桔梗堂をはじめ錚々たる和菓子屋がひしめく土地柄である。
スーパー陳列のおはぎをわざわざ持っていくか、どんなセンスやねんと奥方の振舞いはガールズトークの餌食になった。
ブタに真珠、ネコに小判の逆パターンなので、真珠にブタ、小判にネコといった話と言えるかもしれない。

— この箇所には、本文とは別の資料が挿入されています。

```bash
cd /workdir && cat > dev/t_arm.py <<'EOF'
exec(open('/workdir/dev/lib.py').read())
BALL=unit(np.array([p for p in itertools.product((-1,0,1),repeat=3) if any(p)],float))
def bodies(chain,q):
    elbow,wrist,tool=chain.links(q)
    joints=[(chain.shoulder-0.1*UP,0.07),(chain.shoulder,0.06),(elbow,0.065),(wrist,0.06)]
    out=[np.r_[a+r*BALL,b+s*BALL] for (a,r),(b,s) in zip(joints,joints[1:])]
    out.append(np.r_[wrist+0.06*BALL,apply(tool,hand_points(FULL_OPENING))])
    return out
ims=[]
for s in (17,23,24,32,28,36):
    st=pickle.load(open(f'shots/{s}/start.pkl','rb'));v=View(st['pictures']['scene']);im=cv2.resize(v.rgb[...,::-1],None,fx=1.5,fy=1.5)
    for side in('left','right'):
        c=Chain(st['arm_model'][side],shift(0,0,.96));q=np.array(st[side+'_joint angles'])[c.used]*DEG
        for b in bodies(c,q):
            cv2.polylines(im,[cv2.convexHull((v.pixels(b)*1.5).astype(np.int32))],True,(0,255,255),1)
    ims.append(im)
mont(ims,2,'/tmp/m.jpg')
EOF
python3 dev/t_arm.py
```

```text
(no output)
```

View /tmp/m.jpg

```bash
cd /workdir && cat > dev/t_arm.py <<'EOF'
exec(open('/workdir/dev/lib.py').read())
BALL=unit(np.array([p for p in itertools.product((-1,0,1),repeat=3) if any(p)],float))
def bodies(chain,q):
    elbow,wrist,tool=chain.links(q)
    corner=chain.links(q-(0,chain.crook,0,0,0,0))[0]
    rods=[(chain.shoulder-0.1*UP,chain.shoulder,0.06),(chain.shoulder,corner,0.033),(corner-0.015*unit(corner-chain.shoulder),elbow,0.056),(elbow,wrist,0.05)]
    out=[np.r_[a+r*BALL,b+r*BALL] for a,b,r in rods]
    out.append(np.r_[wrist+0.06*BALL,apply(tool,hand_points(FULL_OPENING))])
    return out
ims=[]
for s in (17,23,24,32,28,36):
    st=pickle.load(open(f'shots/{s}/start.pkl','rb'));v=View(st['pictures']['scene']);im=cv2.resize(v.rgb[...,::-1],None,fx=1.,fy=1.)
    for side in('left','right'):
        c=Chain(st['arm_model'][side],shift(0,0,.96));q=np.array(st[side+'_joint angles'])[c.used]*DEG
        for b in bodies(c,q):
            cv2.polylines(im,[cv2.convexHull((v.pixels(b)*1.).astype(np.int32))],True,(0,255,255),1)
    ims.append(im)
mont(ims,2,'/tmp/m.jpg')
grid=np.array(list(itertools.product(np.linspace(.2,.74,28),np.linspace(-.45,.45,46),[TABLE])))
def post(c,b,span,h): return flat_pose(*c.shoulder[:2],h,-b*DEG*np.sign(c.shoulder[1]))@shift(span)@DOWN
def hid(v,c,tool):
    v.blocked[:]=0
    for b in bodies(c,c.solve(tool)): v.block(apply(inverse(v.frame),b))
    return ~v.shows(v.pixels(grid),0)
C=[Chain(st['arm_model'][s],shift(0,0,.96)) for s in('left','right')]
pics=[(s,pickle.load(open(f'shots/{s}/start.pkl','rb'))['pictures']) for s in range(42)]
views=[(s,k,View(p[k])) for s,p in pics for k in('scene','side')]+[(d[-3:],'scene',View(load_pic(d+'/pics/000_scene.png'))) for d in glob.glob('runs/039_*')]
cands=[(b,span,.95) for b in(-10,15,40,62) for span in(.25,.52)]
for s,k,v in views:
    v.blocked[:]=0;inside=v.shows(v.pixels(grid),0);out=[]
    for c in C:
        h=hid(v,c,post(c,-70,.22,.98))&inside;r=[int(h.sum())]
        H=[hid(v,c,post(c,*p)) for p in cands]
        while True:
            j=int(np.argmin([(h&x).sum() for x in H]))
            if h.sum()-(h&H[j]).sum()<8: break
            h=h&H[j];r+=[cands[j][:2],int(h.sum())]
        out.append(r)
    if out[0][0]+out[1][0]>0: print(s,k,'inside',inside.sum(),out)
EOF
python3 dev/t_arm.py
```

少し頭を使えば分かるようなことなのに、それすらしない人のどれほど多いことか。

さて、そろそろBigBeansで赤白のワインでも買って実家に向かう。
お酒飲みたい気は全くしないけれど、父と過ごす節目は大事にせねばならない。
一本いや二本付き合って辞し自宅で過ごす。

余韻にひたりつつ一年を振り返る時間もあと僅か。
年をまたいだ瞬間、ぐっと腹に力入れて威勢よくこれからの一年に挑みかかっていこう。
ブレイブハートの1シーン、ウィリアムウォレスがスコットランド兵を鼓舞しイングランド歩兵に全速力ぶつかっていくばく進のど迫力。
健やかな気分で心地いい余韻にひたれる時間はまた一年後に巡り来る。